Don't be to hard on those around you who don't understand yet, they want to, they don't know how, they haven't processed how things will change for them in their relationship with you yet. All you can do with family is share your experiences take them along on the journey; to the dr visits, let them see the literature that describes our situation, join the support group close to your location and take them along to meet and greet. They need to learn for themselves what is happening to you. Our ability to describe what is happening is not easy to figure out because we don't have it figured out ourselves.
When you can go all out go until you drop let them see the old you is still there and they may be more tolerant of the new you who needs some time to recover and regroup. Be as jolly as you can, a part of this thing we have going on is depression. I did not see it in myself until 2 months into diary entries. As I look back I can read the depression in my own hand writing, didn't see it when I was recording symptoms but definitely after I looked at them as a whole. It is hard to look at our own emotional state and see how it effects those around us. I have an inlaw who is clinically depressed and I always used to say she could suck the life out of the room when she walked in. Took me some time to see it in myself. I am ashamed at my response to her condition now.
These new feelings we have take some time to get used to fatigue, dizziness, wobbly and unsure in our steps, noise intolerance, change in hearing perception, headache, nausea, reduced concentration level, memory issues and so many unique to each of us. How much is physically tied to the AN tumor, how much is tied to the surgery, how much is tied to our emotional reaction to our diagnosis, who can say. But they are all real and effect us in various degrees. It takes time to get to know them, accept them and learn to live with them.

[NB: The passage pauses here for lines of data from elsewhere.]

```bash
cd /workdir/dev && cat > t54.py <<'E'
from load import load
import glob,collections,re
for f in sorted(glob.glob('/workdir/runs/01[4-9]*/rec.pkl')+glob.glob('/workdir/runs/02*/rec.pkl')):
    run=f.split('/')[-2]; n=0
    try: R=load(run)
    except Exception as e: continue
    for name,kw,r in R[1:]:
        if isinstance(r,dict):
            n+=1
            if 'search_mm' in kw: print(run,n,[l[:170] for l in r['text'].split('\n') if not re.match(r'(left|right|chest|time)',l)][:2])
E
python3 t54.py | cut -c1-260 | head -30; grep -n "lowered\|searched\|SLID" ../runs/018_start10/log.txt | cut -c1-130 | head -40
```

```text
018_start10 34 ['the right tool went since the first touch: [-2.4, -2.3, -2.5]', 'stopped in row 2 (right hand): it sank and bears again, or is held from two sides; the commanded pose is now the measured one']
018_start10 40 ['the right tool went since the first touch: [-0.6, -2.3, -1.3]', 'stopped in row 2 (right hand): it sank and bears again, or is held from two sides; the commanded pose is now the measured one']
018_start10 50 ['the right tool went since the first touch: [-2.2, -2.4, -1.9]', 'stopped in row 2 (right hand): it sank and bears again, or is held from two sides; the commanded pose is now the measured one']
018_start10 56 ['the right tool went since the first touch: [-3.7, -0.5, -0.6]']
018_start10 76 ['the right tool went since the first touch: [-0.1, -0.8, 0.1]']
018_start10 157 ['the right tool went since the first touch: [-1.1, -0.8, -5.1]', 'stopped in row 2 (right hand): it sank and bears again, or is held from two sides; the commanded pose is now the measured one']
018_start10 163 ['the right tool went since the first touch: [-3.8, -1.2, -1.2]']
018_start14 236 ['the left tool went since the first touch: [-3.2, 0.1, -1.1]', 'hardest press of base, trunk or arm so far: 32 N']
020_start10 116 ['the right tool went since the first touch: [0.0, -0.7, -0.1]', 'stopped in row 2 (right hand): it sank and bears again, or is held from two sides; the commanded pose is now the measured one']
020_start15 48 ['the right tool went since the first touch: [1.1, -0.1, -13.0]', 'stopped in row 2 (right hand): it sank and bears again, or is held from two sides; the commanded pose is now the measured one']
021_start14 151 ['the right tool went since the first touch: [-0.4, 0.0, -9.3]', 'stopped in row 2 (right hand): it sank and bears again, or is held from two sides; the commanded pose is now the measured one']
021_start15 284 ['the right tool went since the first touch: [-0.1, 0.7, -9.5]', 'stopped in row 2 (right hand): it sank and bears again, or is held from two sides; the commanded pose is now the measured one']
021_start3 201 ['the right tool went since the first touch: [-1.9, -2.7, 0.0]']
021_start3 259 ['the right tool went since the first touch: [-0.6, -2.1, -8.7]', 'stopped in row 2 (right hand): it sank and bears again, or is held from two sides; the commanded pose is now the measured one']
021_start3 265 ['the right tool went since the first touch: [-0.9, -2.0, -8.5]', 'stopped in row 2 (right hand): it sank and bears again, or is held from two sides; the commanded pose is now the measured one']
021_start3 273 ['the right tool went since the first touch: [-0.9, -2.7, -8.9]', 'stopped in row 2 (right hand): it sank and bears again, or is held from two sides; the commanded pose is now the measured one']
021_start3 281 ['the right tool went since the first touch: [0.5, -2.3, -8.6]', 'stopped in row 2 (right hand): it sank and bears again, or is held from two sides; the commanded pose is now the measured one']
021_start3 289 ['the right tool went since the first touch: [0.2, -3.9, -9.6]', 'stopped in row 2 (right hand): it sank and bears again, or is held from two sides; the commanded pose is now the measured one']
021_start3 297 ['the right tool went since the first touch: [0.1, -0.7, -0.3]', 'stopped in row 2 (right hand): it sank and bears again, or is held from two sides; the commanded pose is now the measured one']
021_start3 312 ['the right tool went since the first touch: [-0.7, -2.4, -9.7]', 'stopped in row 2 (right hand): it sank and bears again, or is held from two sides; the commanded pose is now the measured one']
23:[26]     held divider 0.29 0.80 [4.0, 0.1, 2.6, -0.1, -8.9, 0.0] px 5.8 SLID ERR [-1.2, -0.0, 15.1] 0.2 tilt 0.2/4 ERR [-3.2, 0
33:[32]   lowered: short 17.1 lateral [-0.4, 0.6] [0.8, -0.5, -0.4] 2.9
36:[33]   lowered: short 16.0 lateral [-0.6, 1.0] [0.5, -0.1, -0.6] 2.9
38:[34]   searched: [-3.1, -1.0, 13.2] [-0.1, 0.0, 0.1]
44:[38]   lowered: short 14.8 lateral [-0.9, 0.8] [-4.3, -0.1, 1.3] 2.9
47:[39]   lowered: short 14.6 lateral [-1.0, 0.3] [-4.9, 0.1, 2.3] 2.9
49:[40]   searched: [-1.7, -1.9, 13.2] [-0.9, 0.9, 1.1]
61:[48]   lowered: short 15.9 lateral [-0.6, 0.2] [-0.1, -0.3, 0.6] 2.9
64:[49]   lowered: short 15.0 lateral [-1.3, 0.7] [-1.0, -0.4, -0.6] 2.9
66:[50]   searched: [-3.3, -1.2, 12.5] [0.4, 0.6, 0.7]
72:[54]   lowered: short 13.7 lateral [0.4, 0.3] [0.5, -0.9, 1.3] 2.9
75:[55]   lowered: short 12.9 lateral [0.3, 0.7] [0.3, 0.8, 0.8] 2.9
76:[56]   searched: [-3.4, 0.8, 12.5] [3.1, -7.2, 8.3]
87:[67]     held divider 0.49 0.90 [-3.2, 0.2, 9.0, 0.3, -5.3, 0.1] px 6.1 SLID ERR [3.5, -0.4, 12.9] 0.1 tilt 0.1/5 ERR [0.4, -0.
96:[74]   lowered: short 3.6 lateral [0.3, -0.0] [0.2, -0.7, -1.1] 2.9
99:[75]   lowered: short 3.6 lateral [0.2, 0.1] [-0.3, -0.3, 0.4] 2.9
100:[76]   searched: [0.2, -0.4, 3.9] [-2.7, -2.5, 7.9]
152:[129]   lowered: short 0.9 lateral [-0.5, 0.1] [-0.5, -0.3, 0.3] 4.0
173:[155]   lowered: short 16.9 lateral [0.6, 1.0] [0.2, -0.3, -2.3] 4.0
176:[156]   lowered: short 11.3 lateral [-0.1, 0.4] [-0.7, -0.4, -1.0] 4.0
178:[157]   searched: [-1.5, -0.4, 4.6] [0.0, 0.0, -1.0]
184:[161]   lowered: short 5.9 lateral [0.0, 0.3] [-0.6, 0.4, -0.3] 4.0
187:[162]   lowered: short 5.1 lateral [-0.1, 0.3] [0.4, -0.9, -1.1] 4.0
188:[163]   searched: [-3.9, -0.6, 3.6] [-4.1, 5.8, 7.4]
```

One good thing..... we have lots of time ahead of us to figure it all out. We are not at the end, we have just hit a pot hole and now we got a front end alignment problem, we just have to work it out. I know it is easier to say it than live it, please know we understand what is happening to you. And no one here is minimizing your experience. Yes you have had brain surgery, it has effected you physically and the comparison to someone with the physical appearance of brain surgery is only comforting to those who are looking at us and saying poor dear.
I take comfort in saying it isn't cancer and I am still functioning close to normal. I would rather spend my days looking out on the world than taking stock of all that I lost. Good luck with your journey, keep us in the loop as you continue on your journey, we all learn from each other how to live with our tumors and appreciate hearing how others have dealt with theirs. Hope these words encourage you as so many here have encouraged me.